Project Gotham Racing may have long since disappeared into Bizarre Creations' rear-view mirror, but from Blur's first brooding, synth-infused stabs of keyboard - played out as an ice-cool, predatory Audi R8 sits motionless among pulsing light beams - it's clear that while it's gone, it's far from forgotten. Good.

It's a feeling that grows as you learn how Blur works. Event victories earn "lights", with bonus lights handed out for special accomplishments. You earn "fans" for doing cool stuff on the track. Lights unlock new events; fans unlock new cars. You are Bizarre Creations and I claim my five pounds!

Handling is rich and dramatic. Acceleration and drifting are sympathetic enough to correct the rear if you're showing your inexperience, but the relationship between gas, brake, traction and apex remains complex. And it's fast.

Blur is not as supple in some areas as Forza Motorsport 3, mind you - a game where the only way to feel closer to the track surface is to get out of the car and rub your face on the ground - but terrain variation impacts performance and vehicle choice, and there's added novelty as you consider what might work best dancing through waves beneath the legs of the Golden Gate bridge.
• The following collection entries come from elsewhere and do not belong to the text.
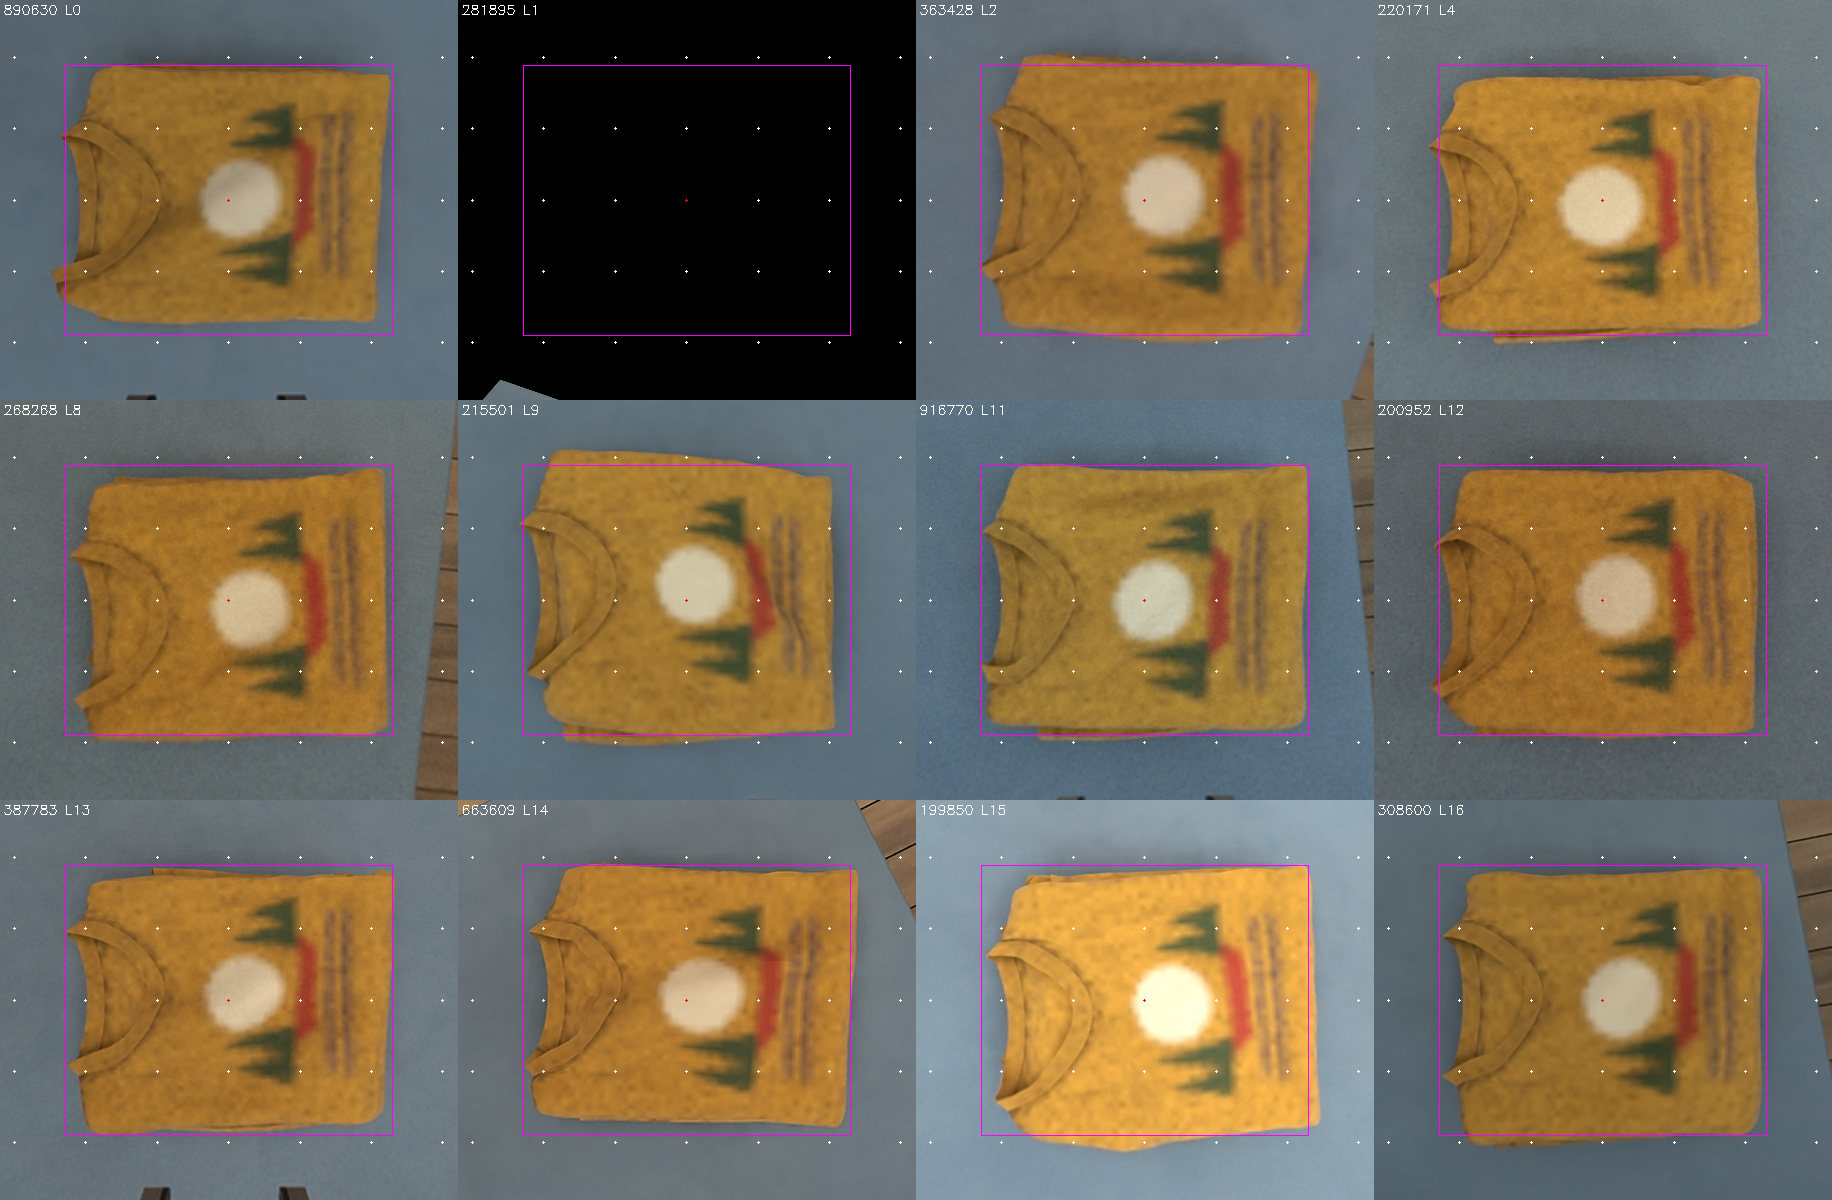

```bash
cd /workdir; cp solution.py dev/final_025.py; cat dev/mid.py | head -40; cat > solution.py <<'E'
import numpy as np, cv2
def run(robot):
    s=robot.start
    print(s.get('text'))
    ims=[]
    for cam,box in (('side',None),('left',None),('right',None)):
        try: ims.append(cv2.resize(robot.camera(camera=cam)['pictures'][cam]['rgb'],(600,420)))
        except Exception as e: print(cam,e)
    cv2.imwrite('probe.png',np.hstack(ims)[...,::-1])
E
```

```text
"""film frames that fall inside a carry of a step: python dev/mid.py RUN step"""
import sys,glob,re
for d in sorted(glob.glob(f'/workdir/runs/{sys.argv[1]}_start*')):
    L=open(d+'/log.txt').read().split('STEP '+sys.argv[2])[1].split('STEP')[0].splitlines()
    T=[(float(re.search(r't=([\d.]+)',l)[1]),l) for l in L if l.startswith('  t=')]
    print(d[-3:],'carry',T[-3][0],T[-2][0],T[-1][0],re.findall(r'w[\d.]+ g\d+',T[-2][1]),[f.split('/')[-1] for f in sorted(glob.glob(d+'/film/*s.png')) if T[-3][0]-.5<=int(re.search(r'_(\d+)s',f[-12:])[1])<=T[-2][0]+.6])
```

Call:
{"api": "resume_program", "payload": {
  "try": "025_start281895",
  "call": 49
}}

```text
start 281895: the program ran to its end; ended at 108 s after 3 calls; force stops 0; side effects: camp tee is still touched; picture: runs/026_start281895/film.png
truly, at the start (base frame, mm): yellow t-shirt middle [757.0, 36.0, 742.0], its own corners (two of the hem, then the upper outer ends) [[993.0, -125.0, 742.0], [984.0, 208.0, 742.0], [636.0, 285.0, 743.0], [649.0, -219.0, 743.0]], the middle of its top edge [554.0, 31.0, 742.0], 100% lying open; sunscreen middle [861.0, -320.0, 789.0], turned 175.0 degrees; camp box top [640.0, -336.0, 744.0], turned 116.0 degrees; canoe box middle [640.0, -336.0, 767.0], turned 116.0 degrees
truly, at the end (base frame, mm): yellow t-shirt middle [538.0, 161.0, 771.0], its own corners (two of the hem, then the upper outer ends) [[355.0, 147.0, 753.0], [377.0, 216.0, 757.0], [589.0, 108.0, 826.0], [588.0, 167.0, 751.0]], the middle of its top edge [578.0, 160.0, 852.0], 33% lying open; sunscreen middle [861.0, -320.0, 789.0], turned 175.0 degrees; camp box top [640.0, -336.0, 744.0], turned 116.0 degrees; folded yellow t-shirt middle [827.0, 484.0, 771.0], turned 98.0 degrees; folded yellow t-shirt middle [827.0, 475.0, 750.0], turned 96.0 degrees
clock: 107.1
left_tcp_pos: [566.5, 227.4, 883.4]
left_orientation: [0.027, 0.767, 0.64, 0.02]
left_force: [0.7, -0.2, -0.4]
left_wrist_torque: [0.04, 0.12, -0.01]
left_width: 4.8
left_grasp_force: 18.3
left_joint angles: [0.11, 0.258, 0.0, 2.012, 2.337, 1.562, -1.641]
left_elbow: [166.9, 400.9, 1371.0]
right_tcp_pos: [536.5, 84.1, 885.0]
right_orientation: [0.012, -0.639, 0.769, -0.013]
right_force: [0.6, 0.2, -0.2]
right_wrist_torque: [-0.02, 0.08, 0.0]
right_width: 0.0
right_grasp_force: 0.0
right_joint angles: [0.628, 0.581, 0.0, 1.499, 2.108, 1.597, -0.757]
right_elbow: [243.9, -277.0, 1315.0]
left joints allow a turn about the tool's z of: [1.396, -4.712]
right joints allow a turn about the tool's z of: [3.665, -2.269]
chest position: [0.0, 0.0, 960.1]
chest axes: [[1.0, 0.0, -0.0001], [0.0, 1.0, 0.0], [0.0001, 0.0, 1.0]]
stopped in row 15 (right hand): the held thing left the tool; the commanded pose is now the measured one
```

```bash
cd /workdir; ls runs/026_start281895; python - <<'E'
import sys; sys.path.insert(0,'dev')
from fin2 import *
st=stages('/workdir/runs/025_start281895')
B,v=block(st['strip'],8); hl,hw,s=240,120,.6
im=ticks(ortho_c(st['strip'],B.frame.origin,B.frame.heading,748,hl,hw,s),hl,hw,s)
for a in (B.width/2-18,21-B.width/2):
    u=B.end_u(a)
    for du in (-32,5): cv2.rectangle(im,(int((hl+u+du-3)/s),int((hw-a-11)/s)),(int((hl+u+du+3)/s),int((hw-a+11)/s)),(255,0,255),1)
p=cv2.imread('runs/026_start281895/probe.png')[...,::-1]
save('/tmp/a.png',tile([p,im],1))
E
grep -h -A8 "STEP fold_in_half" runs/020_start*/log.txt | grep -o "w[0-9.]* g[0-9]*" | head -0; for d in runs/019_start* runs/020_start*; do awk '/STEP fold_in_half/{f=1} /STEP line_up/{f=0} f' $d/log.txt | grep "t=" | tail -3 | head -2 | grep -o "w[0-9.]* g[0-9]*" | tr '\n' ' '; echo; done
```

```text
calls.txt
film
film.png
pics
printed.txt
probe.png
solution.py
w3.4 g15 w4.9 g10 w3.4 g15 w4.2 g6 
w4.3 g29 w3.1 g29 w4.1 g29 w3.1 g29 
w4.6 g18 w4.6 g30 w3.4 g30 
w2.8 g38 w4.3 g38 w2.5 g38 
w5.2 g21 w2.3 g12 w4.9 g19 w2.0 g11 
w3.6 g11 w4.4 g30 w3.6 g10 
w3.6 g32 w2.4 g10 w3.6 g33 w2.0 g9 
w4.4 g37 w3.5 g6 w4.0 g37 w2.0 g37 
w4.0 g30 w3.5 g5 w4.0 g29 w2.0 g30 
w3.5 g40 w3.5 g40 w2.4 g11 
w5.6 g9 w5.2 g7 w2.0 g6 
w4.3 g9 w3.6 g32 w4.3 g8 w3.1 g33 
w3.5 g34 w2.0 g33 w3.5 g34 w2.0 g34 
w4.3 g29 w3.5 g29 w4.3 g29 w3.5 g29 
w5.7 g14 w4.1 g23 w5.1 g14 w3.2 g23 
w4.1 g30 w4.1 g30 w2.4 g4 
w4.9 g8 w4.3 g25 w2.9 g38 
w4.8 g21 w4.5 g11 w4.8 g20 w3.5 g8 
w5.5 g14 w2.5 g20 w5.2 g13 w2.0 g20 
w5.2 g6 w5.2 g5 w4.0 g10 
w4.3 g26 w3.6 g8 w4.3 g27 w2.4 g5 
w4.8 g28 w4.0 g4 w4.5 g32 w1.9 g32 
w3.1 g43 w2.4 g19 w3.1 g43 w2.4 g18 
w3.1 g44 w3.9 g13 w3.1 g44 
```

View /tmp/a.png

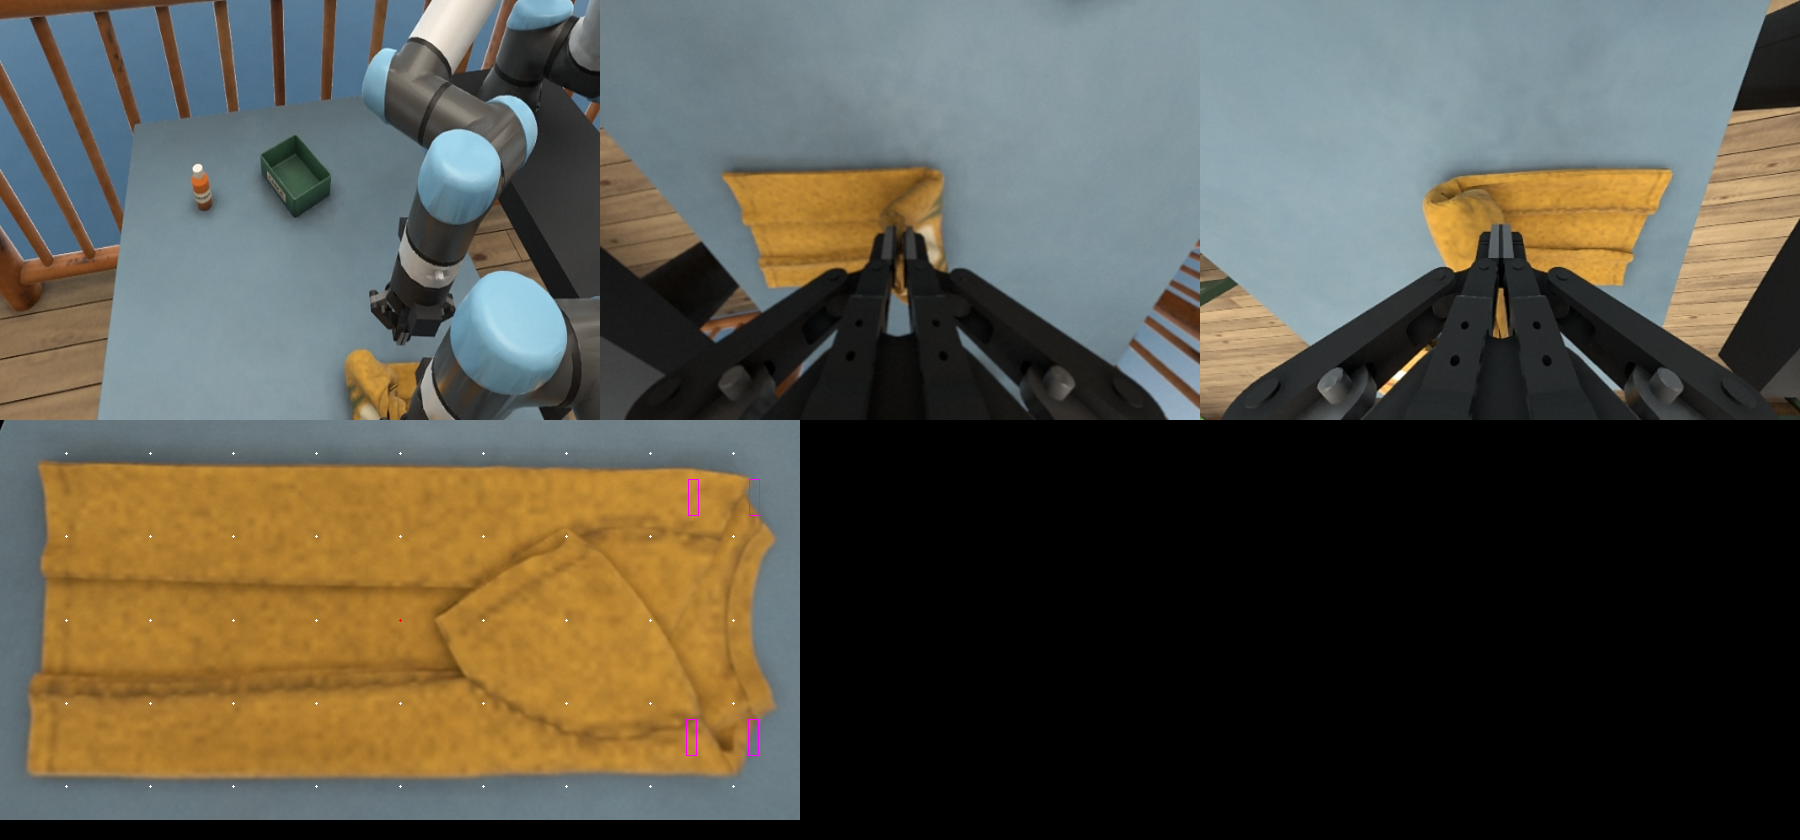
Sometimes the world tour is like visiting old friends. Brighton Promenade echoes Project Gotham Racing's love of long, high-speed straights punctuated by awkward shimmies, and San Francisco's Russian Hill is a magnetic assortment of intersections stacked like shelves and tight, right-angle turns - a joy to bounce around in a Ford GT, assuming you can handle it.

Blur's Checkpoint mode. (By the way, I'm not sure who Danica Patrick is, but they can have her back.)

Elsewhere, nobody's saying "racification" any more (perhaps because it sounds like something that happens to fruit left in salt water), but the lines on the ground and scenery still guide your eyes to every apex, except this time it's just as likely to be in a cave or skirting a storm drain.

Some tracks are good for old reasons but enhanced by new ideas. The LA Docks level, for instance, punishes you if you line up your jumps incorrectly, a classic Gotham beat, but also needs you to judge speed and traction carefully or you end up in the water.

And sometimes, tracks are just good. Navigating some of the corner sequences in Barcelona Gracia at speed is heavenly.

At least, it's heavenly until you spot the red warning light at the foot of the screen and hear the matching sound effect, and then the fireball growing wide in your mirror arrives and sends you into an unwanted forward somersault.

Blur has power-ups, then, and there are eight - nitro, mine, shunt, bolt, shield, repair, shock and barge. Of the ones you might struggle to identify, barge emits a pulse that repels other racers, shunt is a red homing attack, and shock deploys a series of electrical vortexes near the race leaders, which sap speed if driven through but can also be avoided.